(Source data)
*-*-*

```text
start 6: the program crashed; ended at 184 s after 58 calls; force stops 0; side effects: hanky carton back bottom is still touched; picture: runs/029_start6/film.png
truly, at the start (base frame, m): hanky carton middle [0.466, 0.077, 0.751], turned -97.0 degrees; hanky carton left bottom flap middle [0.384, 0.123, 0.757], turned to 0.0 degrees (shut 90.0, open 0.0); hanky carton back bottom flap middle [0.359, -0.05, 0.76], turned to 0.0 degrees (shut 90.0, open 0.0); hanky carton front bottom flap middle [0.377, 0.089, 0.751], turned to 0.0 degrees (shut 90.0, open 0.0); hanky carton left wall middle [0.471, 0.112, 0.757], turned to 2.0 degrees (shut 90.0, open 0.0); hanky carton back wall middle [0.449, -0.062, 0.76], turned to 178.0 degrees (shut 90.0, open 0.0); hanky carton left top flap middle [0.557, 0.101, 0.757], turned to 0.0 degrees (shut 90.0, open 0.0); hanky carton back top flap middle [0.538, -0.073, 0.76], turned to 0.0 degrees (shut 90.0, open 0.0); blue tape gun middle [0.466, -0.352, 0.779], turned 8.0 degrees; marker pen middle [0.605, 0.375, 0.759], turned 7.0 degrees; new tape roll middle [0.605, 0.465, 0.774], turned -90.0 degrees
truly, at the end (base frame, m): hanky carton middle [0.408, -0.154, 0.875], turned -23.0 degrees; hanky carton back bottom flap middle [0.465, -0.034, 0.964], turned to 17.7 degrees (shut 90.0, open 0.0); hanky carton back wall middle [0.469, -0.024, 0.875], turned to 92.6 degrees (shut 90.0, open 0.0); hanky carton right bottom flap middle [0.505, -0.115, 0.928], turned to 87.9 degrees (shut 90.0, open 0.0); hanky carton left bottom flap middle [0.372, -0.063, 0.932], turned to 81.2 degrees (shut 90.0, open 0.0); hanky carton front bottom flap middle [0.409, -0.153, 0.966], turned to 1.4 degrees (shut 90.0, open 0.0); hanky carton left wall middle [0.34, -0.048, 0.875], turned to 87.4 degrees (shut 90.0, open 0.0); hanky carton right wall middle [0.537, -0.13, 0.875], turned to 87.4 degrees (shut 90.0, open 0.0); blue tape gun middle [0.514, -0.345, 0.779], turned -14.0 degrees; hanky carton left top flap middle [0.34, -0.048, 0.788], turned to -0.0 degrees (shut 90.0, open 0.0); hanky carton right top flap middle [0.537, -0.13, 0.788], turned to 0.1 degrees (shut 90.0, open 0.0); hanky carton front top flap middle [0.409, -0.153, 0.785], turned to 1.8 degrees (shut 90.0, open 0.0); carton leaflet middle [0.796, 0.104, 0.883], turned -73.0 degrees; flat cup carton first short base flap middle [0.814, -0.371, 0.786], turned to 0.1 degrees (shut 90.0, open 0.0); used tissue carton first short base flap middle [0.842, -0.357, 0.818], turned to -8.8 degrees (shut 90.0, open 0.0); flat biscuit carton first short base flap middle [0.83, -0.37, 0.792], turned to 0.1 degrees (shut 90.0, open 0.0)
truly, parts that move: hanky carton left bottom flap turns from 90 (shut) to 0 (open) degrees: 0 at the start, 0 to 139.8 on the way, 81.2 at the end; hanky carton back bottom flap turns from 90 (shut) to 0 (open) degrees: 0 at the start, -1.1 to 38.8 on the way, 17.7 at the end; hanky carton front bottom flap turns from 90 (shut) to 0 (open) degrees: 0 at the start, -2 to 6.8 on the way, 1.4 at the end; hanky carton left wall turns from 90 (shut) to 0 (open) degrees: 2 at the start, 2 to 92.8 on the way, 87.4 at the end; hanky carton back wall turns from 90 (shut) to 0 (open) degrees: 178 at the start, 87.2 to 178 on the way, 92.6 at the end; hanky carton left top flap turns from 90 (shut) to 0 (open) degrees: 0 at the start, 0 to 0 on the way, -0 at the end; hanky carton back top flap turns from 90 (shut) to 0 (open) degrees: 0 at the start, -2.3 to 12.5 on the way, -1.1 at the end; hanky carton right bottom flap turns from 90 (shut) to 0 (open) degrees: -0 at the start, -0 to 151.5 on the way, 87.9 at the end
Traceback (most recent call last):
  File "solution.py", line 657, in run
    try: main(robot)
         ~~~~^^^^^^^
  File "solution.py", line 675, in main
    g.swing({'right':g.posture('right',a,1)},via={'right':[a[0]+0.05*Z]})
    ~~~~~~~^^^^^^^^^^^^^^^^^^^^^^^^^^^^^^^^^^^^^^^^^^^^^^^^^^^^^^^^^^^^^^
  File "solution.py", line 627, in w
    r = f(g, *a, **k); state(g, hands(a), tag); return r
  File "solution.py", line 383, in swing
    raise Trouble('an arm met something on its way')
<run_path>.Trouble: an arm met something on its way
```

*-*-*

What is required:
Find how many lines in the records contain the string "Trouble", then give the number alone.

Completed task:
2